Tak Sengaja Jadi Bos Penjahat - Chapter 64
Bab 64: Taring Hitam VS Gereja Suci (3)
**Bab 64: Taring Hitam VS Gereja Suci (3)**
Lucy menatap video yang diputar di hadapannya dengan ekspresi serius.
Seperti biasa, dia menjalankan tugas patroli, sekaligus menggantikan atasannya. Namun kemudian, sesuatu yang tak terduga menarik perhatiannya—sebuah riak gelap tiba-tiba muncul di pinggir jalan.
Begitu dia menyentuhnya, video itu mulai diputar.
Biasanya, respons yang tepat dalam situasi seperti ini adalah segera melaporkan anomali tersebut. Tetapi kali ini, itu bukan pilihan.
Video tersebut menunjukkan seseorang yang tampaknya adalah pemimpin Black Fangs.

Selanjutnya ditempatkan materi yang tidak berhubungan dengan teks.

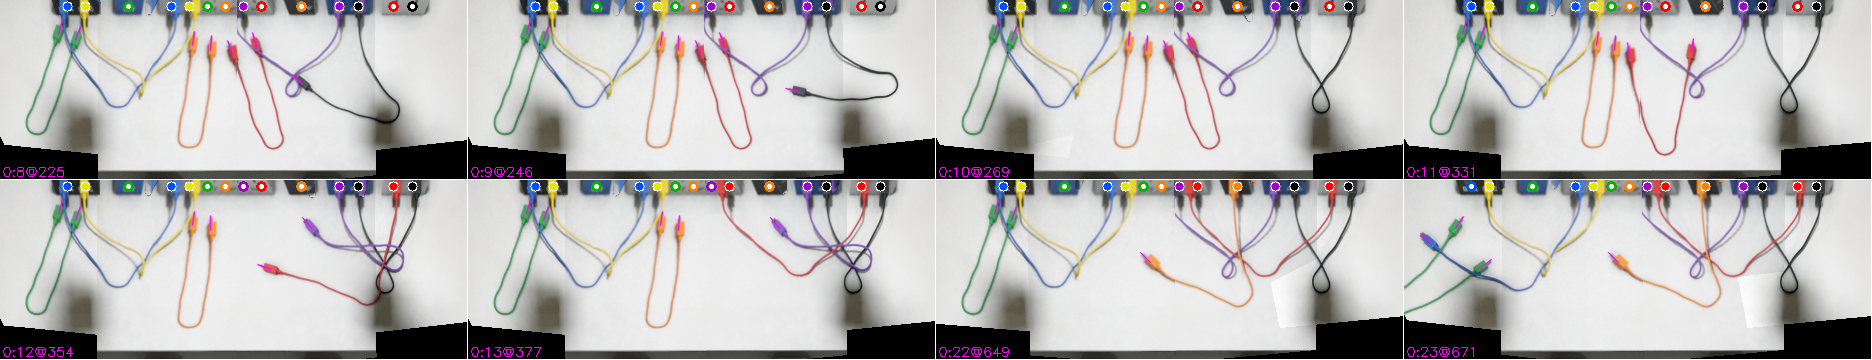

Meskipun wajah sosok itu dikaburkan, sehingga sulit untuk memastikan apakah itu benar-benar pemimpinnya, metode yang digunakan sangat familiar. Itu adalah taktik yang sering digunakan oleh pemimpin Black Fangs.
Kemungkinan besar… itu memang asli.
Lucy telah mencari petunjuk tentang Taring Hitam, dan sekarang dia mendapati dirinya menatap salah satunya.
Dia menganggap dirinya beruntung—sampai…
Wajahnya mengeras.
Itu wajar saja.
Video itu mengungkap kebenaran yang buruk tentang Gereja Suci.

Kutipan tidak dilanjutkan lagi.